NOTE: Today, the Ohio House of Representatives’ Primary and Secondary Education Committee heard testimony on SB 229. The bill would, among other provisions, make a number of pandemic-influenced changes to remote learning and test-based accountability. Fordham’s Vice President for Ohio Policy provided interested party testimony on the bill. These are his written remarks.
Thank you, Chair Manning, Vice Chair Bird, Ranking Member Robinson, and House Primary and Secondary Education Committee members for giving me the opportunity to provide interested party testimony today on Senate Bill 229.
My name is Chad Aldis, and I am the Vice President for Ohio Policy at the Thomas B. Fordham Institute. The Fordham Institute is an education-focused nonprofit that conducts research, analysis, and policy advocacy with offices in Columbus, Dayton, and Washington, D.C.
When the 2020-2021 school year finished in June, many people felt a big sigh of relief. It was a challenging year, but there was also a sense of optimism that the coming year would be different and include a return to something resembling normal. Unfortunately, late summer brought a resurgence of Covid cases and many schools were disrupted by both positive cases and quarantines. Most schools exhibited a strong resolve—and a splash of creativity—to keep their students in classrooms whenever possible. Nevertheless, some schools needed to resort to some combination of remote or blended instruction at times.

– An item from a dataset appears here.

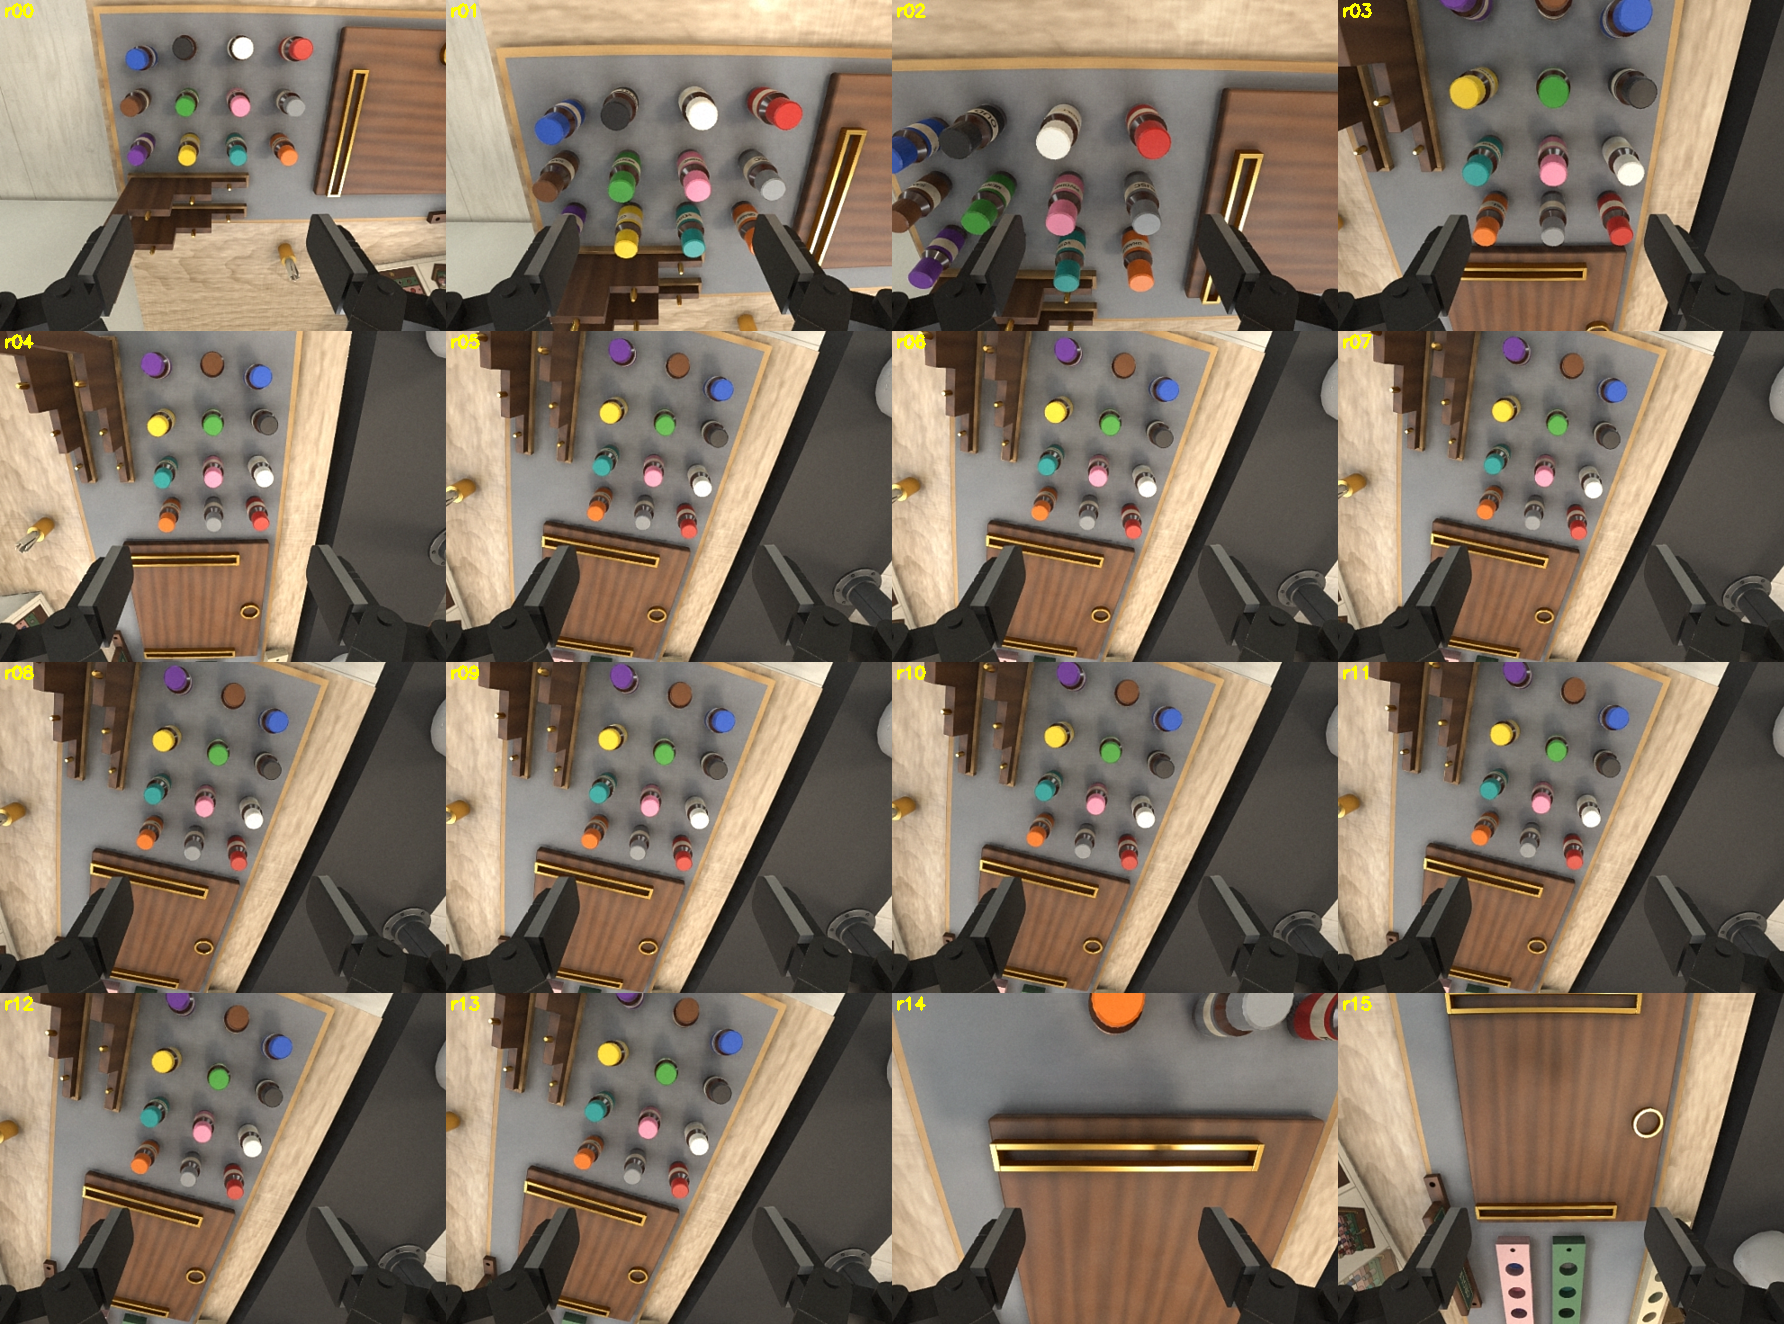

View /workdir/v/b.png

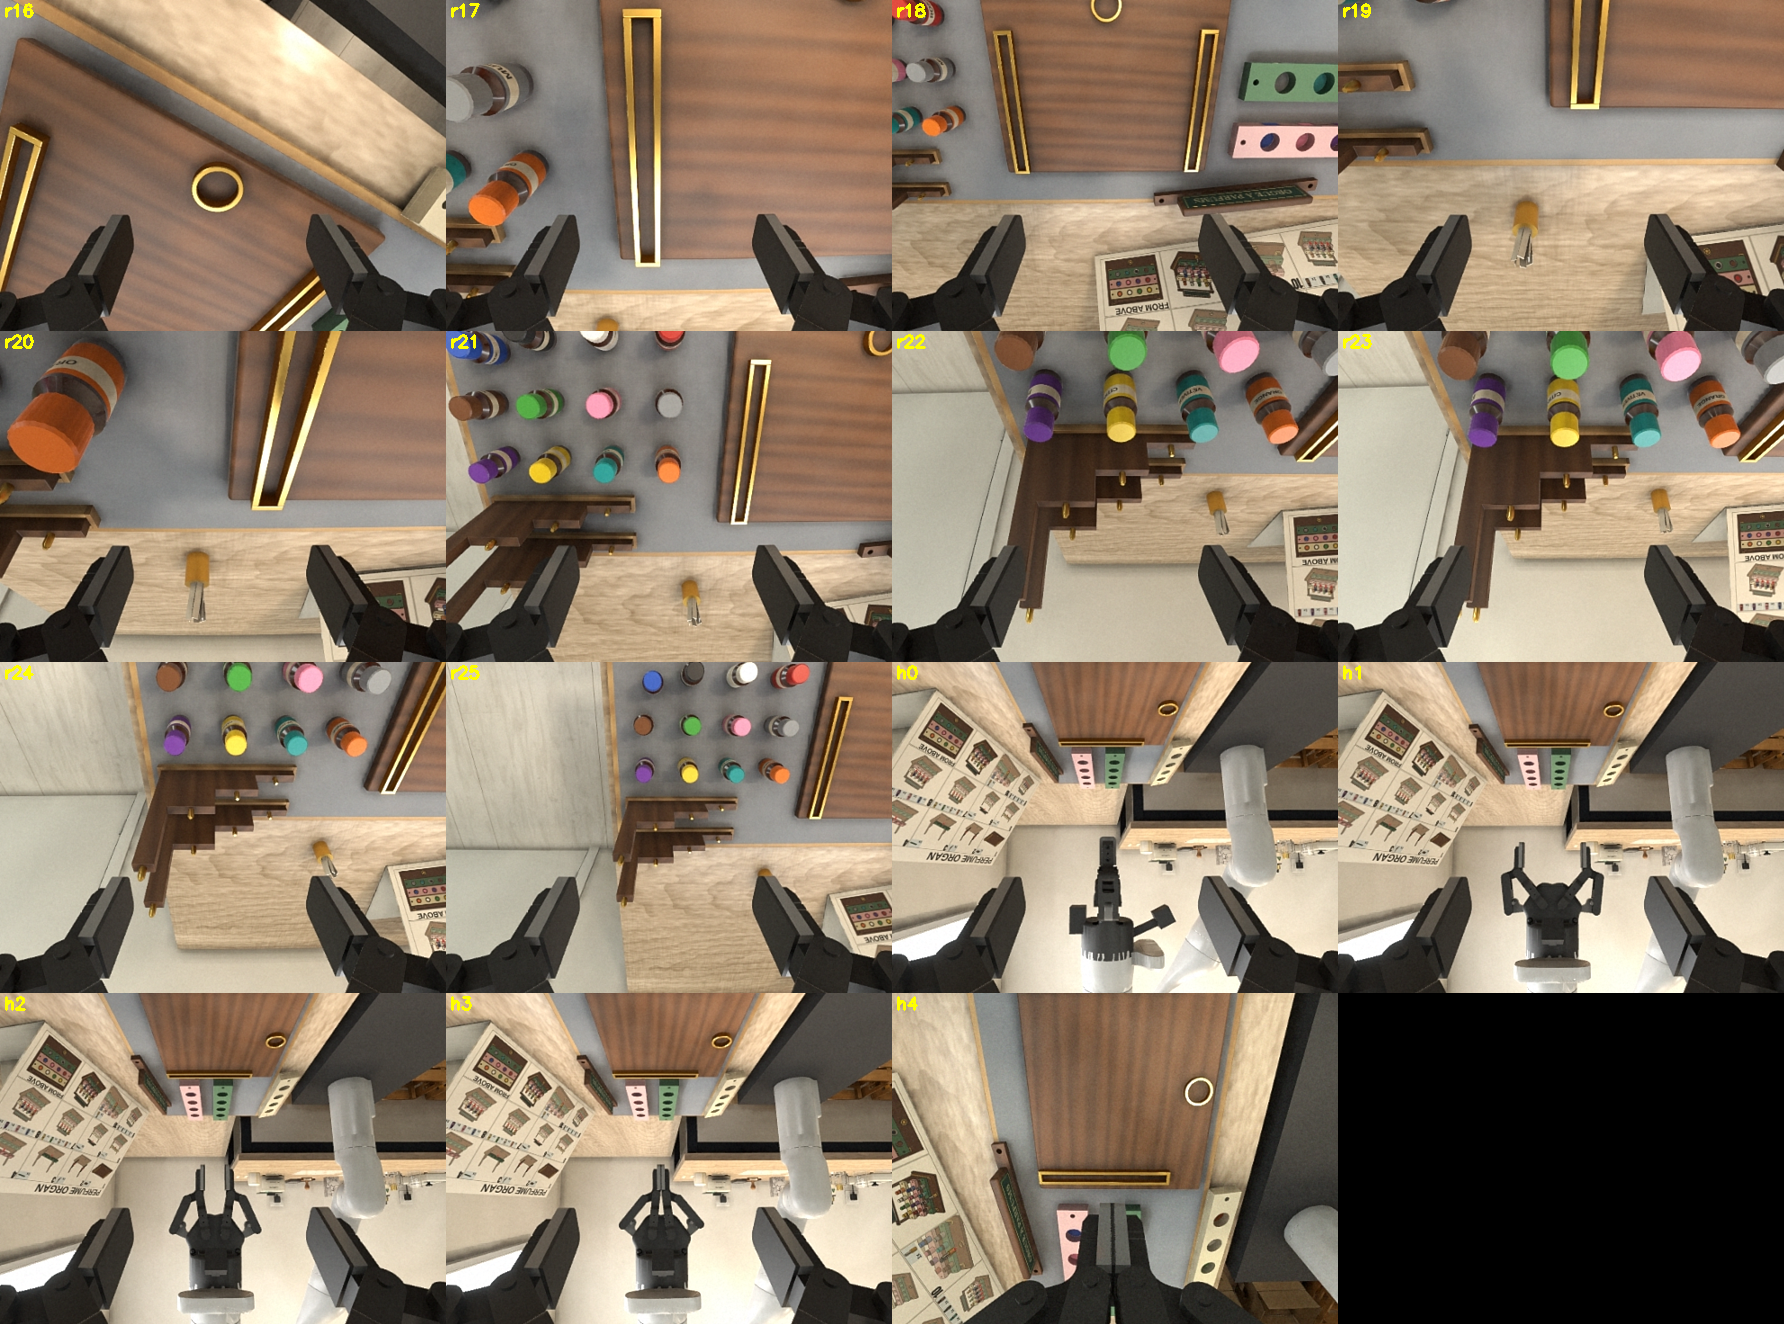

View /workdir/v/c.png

It’s for that reason that we are largely supportive of the underlying objective of SB 229 which allows Ohio schools increased flexibility to employ remote and blended learning—with some important guardrails—this school year. We don’t offer this support lightly. The data from last school year is clear: Ohio students struggled and those learning remotely struggled even more.
In September, Ohio State University professors Stéphane Lavertu and Vlad Kogan published a first look at 2020–21 student achievement data. Student learning is down one half to a full year in math and one third to one half a year in English. As feared, historically underserved students had the biggest declines. Because Ohio districts followed different paths last year—some opted for virtual school while others chose hybrid or in person learning—the researchers were able to demonstrate that remote learning played a big role in the learning declines.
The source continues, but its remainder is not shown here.